Suddenly things started to fall apart for the French, as their central arquebusier group cracked and ran, triggering a set of failed tests across the front of the line
But all was not yet lost - the Hugenots dug deep and fought back gamely
Even advancing into the valley of musketry, the Swiss on the Hugenot right were still at 4 ranks deep across almost their entire formation.When they hit home it would hurt the Royalist foote.
But the Hugenot line so carefully assembled and so delicately shepherded across almost the entire table to reach the cautious Royalists, was now unravelling at a rate of knots, leaving a desparately gaping flank for the Cavaliers to exploit
As the rest of the army started to crumble, the second Swiss Kiel hits home
But it was too little too late....
With the last dice rolls of the game, the Catholic Cuirassiers lost against disrupted enemy - and broke - taking with them the Harquebusiers who suffered a double drop in their reaction to their friends rout!
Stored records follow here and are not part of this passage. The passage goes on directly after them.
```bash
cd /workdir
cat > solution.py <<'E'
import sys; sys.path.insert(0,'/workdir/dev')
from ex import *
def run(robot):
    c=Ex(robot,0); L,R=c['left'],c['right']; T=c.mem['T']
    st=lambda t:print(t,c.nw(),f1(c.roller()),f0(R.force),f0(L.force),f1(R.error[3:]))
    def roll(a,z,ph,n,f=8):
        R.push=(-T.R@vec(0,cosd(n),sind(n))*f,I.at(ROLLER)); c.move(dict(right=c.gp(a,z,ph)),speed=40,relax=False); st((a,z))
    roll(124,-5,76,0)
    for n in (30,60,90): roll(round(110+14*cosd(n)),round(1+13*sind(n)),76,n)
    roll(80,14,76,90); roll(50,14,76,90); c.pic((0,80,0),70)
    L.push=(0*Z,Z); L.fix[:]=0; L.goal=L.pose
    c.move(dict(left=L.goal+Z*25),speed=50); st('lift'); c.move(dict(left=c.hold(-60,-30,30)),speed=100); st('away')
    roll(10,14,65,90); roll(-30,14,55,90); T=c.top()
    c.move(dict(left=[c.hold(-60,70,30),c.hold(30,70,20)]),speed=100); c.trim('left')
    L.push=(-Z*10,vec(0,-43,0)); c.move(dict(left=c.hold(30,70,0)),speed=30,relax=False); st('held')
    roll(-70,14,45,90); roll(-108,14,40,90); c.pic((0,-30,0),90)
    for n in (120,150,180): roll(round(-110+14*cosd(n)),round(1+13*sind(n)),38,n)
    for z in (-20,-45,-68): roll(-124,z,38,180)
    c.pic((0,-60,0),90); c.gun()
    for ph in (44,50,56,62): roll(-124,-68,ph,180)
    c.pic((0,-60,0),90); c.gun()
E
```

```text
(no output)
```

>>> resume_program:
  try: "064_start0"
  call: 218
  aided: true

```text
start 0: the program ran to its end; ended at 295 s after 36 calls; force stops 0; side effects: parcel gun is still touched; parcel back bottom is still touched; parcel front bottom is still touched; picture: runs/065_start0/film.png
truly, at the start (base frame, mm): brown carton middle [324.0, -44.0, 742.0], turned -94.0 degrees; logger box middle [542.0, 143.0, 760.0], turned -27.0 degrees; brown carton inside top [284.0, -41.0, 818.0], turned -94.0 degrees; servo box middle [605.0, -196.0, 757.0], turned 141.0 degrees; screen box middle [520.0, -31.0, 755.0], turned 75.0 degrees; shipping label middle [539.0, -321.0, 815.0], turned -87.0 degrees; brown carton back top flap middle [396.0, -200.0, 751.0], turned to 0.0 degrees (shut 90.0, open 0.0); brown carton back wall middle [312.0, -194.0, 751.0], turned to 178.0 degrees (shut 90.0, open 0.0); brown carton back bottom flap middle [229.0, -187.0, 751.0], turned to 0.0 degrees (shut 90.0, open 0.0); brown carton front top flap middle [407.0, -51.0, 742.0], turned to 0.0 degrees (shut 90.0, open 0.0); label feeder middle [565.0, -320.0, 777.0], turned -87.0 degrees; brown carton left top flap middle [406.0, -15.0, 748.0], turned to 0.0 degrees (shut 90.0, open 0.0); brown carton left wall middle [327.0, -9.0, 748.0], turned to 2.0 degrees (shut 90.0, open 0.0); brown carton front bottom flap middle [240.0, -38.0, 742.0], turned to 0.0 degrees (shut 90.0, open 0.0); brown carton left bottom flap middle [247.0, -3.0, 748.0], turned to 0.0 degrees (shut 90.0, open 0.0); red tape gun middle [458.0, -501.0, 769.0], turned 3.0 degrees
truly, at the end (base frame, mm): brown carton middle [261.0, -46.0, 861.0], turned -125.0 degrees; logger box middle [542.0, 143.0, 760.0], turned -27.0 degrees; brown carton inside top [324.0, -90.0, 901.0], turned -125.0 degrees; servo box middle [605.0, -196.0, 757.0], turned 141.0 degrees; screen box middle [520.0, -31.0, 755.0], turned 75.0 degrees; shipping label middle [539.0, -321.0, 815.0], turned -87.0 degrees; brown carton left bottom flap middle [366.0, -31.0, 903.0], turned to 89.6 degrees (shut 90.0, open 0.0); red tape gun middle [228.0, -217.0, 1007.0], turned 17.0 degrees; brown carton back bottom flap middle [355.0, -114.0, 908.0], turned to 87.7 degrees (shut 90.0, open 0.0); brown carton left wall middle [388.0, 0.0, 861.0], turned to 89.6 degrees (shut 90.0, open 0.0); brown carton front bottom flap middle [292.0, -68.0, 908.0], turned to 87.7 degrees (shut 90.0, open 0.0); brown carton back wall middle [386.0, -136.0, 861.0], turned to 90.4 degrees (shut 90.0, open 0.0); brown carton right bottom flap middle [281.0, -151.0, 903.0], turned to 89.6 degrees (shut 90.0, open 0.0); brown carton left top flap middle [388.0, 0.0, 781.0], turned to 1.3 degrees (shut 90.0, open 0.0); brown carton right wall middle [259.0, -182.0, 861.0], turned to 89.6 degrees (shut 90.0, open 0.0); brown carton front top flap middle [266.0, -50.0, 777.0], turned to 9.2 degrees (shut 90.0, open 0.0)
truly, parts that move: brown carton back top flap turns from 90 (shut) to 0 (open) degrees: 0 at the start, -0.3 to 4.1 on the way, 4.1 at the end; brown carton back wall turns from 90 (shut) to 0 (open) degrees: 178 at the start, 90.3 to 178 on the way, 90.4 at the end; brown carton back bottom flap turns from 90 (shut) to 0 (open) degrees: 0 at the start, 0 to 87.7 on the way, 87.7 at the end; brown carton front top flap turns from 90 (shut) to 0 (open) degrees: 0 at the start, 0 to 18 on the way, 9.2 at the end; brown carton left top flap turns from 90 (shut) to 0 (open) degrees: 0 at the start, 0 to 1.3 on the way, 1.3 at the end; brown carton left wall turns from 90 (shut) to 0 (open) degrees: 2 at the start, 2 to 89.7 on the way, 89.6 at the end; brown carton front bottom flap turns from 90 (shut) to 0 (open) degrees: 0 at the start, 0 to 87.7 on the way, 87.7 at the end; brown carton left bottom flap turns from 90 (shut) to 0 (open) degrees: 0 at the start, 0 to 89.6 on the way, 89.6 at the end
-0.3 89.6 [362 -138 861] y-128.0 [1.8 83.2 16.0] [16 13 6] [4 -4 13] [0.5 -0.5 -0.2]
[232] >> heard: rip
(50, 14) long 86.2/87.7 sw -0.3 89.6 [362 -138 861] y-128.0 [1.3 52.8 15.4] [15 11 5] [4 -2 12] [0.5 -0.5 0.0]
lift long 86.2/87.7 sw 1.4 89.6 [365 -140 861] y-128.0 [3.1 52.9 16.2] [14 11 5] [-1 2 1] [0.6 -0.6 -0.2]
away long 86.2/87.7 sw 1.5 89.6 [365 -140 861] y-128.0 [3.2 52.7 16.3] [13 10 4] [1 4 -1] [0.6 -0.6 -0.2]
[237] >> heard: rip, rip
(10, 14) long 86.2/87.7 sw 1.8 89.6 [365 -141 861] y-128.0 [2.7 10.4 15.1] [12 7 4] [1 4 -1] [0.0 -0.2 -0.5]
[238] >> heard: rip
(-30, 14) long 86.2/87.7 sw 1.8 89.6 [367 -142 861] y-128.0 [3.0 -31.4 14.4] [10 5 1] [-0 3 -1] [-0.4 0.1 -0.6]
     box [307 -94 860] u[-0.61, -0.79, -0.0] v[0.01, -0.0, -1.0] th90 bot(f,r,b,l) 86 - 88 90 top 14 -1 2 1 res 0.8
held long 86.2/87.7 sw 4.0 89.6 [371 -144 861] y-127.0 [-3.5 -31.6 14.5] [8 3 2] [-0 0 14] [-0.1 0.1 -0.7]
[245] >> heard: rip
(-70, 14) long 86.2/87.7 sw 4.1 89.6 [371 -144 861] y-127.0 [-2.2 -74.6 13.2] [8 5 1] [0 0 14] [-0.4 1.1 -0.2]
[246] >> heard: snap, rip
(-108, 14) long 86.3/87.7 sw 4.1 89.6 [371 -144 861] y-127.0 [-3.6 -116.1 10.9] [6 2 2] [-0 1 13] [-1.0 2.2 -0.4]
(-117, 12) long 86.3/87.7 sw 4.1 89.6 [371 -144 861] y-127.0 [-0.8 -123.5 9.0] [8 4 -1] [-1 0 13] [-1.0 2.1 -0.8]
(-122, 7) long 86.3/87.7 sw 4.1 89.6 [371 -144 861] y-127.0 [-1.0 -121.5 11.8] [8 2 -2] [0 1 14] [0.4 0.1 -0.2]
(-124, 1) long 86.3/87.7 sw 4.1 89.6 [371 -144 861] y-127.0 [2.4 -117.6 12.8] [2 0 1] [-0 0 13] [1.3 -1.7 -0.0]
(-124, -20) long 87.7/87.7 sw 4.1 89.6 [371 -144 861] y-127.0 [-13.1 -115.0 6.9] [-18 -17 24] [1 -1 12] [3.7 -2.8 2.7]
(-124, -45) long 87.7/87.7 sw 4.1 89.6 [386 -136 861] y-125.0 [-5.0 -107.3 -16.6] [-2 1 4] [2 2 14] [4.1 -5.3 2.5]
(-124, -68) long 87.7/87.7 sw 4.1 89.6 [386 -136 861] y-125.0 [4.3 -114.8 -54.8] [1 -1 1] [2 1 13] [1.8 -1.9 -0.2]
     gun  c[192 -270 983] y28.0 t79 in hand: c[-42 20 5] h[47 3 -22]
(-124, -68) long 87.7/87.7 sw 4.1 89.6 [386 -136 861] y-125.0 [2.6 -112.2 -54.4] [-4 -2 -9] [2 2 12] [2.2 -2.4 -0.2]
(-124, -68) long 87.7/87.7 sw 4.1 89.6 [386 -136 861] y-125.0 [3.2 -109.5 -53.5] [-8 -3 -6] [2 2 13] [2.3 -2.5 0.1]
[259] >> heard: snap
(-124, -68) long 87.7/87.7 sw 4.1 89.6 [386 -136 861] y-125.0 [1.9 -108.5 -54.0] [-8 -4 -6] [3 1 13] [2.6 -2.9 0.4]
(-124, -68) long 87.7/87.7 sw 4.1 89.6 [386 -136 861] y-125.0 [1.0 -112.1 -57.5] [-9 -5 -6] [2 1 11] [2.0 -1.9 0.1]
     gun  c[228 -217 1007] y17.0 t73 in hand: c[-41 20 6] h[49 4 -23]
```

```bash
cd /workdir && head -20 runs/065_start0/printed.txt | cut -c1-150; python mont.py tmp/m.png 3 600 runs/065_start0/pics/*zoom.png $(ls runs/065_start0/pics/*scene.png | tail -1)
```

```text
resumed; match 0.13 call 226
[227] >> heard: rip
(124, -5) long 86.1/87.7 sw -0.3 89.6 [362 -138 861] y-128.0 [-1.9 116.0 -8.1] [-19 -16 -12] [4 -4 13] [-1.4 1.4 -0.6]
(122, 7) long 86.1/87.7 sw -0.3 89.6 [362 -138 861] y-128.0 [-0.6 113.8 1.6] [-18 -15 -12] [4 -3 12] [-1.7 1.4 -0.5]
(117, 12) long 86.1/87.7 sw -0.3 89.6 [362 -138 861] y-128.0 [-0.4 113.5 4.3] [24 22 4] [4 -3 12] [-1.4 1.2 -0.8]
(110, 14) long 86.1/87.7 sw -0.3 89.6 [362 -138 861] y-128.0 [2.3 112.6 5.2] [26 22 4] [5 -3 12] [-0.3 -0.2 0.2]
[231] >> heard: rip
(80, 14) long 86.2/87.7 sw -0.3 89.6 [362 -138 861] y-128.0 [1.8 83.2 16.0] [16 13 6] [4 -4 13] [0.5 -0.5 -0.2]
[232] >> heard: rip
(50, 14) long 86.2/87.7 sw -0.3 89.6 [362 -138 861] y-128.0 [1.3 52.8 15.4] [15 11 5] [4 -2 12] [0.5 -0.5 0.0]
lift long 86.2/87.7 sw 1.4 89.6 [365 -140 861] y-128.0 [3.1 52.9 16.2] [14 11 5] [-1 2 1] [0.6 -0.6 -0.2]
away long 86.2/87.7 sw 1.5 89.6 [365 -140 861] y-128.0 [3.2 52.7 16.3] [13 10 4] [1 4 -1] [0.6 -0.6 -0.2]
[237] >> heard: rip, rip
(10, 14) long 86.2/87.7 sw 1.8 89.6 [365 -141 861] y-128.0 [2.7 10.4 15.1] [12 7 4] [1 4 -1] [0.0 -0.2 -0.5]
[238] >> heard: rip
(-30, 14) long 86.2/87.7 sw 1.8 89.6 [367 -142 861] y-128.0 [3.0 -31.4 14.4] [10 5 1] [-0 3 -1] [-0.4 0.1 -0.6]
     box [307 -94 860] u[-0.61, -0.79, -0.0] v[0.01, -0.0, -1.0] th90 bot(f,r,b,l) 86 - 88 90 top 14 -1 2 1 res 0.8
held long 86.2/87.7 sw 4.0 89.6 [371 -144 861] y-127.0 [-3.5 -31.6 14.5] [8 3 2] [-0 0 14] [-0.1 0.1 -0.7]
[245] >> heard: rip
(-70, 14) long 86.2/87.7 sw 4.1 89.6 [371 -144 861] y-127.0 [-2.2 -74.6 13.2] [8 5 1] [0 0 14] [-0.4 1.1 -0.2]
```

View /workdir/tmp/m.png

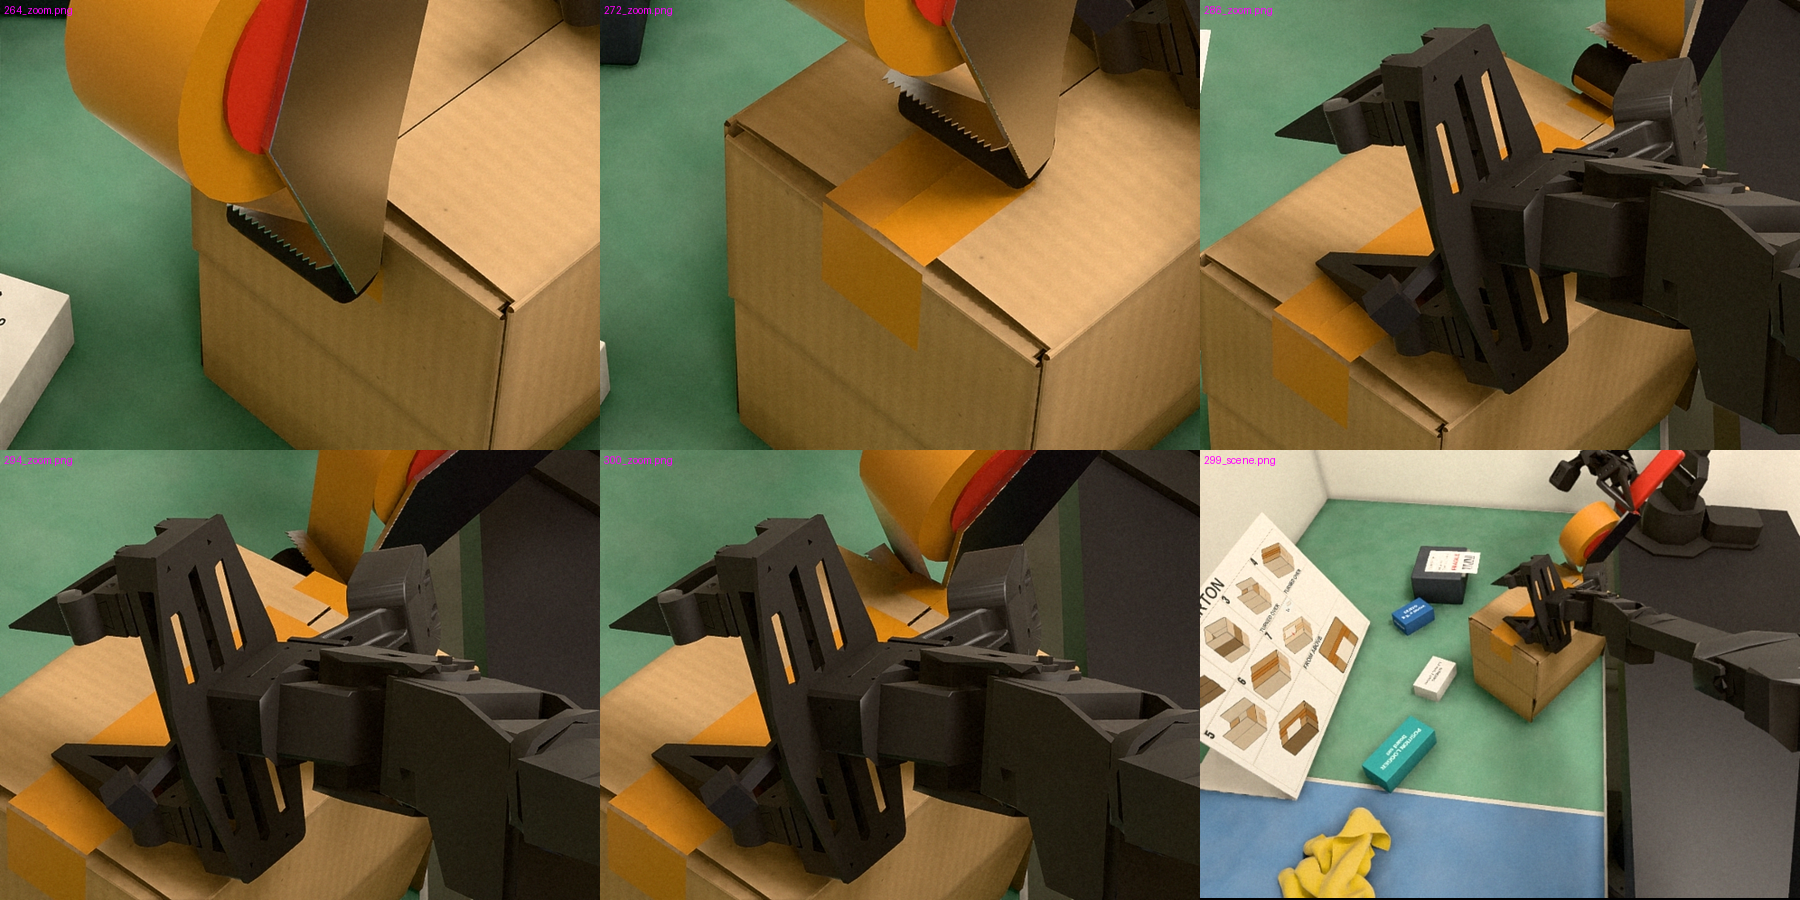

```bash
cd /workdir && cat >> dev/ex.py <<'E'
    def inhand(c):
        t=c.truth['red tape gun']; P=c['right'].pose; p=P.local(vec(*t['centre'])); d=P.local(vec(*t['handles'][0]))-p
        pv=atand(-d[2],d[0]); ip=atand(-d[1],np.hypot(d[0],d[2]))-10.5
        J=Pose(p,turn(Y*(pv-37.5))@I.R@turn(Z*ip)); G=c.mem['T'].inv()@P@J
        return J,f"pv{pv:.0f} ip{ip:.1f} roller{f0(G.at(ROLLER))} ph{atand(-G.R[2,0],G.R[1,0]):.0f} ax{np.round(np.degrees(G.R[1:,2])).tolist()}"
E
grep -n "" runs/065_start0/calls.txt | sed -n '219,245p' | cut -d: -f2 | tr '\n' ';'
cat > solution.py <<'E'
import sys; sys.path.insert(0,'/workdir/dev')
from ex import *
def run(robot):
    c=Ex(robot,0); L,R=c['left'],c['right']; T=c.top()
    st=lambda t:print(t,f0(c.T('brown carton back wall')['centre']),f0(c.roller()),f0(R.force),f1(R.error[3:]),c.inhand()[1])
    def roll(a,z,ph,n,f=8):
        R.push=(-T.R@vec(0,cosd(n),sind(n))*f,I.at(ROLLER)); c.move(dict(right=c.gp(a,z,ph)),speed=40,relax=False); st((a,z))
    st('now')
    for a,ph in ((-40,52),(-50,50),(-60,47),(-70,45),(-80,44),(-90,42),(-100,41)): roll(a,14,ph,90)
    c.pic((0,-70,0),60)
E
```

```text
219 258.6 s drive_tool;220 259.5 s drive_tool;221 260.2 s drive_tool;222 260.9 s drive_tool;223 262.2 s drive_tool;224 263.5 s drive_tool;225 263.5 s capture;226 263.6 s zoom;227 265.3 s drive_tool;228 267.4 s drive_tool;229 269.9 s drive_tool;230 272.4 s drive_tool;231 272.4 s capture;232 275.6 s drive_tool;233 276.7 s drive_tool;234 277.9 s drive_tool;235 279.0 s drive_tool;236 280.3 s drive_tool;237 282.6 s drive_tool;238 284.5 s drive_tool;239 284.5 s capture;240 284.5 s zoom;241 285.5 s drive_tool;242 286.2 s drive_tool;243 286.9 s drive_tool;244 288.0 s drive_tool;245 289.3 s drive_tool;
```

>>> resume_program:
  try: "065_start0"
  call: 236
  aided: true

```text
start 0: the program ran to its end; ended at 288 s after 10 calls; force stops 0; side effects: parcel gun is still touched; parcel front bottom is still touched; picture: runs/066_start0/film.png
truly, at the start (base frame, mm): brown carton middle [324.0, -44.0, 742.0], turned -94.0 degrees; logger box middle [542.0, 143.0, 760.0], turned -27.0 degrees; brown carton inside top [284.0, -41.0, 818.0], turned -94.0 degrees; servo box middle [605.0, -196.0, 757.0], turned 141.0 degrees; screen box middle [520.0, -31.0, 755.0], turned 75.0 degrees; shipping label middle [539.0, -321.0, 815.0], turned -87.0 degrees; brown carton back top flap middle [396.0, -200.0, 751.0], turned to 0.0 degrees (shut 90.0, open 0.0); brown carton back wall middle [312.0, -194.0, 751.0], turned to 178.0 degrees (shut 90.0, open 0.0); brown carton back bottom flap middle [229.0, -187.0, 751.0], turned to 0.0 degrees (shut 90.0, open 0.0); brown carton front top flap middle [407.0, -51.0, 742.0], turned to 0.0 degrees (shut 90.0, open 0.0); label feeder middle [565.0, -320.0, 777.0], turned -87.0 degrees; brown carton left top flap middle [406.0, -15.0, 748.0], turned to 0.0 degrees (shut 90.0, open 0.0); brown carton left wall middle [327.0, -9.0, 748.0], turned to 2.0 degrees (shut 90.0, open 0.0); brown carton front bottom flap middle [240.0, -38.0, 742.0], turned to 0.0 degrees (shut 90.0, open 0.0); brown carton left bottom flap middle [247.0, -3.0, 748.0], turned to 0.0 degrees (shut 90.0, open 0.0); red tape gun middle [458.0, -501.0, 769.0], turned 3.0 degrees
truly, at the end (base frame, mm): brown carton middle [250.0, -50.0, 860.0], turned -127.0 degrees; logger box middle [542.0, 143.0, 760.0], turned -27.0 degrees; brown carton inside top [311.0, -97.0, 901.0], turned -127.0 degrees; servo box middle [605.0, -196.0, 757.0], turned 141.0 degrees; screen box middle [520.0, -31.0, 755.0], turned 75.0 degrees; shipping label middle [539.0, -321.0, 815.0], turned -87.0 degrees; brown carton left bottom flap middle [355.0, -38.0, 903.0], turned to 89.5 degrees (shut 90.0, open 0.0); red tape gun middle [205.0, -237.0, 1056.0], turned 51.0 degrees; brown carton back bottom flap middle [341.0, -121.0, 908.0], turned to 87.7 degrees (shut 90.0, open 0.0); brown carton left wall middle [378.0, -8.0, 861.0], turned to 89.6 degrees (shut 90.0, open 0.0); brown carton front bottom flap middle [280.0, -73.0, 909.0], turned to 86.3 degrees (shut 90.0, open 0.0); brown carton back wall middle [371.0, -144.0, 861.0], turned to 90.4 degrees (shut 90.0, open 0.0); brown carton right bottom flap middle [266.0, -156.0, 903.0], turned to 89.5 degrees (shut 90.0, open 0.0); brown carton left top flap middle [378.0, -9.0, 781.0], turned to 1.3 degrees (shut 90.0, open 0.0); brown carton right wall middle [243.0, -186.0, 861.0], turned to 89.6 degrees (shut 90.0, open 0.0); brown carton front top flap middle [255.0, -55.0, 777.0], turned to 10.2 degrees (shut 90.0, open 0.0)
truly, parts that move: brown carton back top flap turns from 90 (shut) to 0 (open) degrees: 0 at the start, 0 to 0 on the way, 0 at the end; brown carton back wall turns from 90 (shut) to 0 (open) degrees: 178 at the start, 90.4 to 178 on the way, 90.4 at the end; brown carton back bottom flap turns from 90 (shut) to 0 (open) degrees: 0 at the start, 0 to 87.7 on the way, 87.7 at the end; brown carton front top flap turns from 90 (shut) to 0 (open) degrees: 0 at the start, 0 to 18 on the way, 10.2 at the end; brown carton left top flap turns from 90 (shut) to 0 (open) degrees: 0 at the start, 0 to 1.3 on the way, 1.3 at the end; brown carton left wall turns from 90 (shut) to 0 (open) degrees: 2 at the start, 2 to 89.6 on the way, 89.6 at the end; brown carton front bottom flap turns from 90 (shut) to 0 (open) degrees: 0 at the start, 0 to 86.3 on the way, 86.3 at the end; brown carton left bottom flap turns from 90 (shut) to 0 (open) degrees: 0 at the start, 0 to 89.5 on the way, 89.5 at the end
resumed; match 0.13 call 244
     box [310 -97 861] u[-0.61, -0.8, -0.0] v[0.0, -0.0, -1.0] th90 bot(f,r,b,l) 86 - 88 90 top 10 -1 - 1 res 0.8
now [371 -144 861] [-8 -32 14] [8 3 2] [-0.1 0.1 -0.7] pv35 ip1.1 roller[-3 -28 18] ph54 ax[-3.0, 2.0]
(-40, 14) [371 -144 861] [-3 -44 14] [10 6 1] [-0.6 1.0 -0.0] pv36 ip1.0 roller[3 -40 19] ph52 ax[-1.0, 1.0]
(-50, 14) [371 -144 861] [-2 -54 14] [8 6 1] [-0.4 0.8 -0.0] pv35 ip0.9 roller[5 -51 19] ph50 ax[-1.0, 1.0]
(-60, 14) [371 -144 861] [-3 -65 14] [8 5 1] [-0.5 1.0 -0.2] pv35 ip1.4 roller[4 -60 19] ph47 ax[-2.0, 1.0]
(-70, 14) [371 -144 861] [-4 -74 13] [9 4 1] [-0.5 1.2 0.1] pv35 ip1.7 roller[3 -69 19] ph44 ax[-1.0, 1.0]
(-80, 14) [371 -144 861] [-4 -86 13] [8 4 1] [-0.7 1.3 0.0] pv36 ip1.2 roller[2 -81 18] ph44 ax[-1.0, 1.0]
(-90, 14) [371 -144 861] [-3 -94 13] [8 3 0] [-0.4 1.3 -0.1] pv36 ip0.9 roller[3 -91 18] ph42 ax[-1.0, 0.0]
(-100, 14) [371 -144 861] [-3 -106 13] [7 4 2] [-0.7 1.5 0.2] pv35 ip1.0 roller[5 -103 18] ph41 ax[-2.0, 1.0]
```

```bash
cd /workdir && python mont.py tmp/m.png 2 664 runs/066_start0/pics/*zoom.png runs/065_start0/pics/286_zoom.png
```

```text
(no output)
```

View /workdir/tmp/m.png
A devastating defeat for the forces of Catholicism, but a battered Royalist army certainly knew it had been in a real scrap.
Post Match Summary
Aaah, it was a brave and Glorious Charge, reminscent of Great French (moral) Victories in the past against the dastardly and Cowardly English Curs
If only the enemy had had some moral fibre, backbone and the ability to move forwards even slightly I think this could have been a far closer run thing that it was - even allowing for the fact that in the end it was a close run thing.
The ultimate lesson of the game seems to be that battles with Horse on Horse are damned close run things, and a small disadvantage can soon turn to a rolling line of routs along the battlefield
BIf only the Swiss had the additional pace that their slightly earlier forebears have in racing across the open ground - then we would have won hansomly and restored Protestantism to a land of, well, rampant state sponsored Protestantism;
However, even with all this, to lose right at the death with a mounted collapse represents a noble and glorious victory of sorts and so I can go back and send an SMS to my commander back in Vive Le France to tell him that his noble servant only needs a spot more luck and we should have a great result and a glorious future i
Hannibal's Post Match Analysis
Hells Teeth placed in the mouth of a Chicken and clamped around the bare and wiggling John Thomas of a Cross-Dressing Nun! How can there be any salvation for you in such a debacle?
Walk, ney, Amble into the Valey of Death. A tactic that will soon I no doubt be immortalised in prose and in several poor quality films and a forthcoming remake starring Matt Damon as Lord Balaclava and Catherine Heigl as Florence Nightingale
And on the right, losing to a unit of Cavaliers... They are immesurably better than your hapless harquebusier cavalry - just run away when you see them next, don;t tarry around to be trampled underfoote
At least you managed to hold a half decent line together, and also to close upas you approached combat - but other than that it was a lack of imagination to turn the flanks of a totally static enemy
Maybe next time if you want to give your Swiss more time, you should, erm, committe them firste, and holde backe the Cavalry until the Switzers are well stuck in?
Would that be a good idea - huh?
Truly you are a Dolt and a Dullard
I lookest forward with a heartdarke in fear and misapprehension for the rest of this weekend - and tomorrow you will surely have a hangover to contend with as well as your incompetence. Shocking.